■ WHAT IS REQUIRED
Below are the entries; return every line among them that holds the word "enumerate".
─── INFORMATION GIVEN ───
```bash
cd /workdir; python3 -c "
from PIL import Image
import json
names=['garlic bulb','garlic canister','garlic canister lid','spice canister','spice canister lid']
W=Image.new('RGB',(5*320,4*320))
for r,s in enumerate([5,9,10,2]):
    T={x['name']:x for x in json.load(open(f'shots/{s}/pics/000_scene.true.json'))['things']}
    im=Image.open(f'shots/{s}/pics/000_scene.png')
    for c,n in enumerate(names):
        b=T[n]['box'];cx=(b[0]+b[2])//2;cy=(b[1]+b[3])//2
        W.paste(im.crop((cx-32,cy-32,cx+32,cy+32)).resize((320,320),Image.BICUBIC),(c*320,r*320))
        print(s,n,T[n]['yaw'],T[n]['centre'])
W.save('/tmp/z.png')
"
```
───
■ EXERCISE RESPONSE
for r,s in enumerate([5,9,10,2]):
    for c,n in enumerate(names):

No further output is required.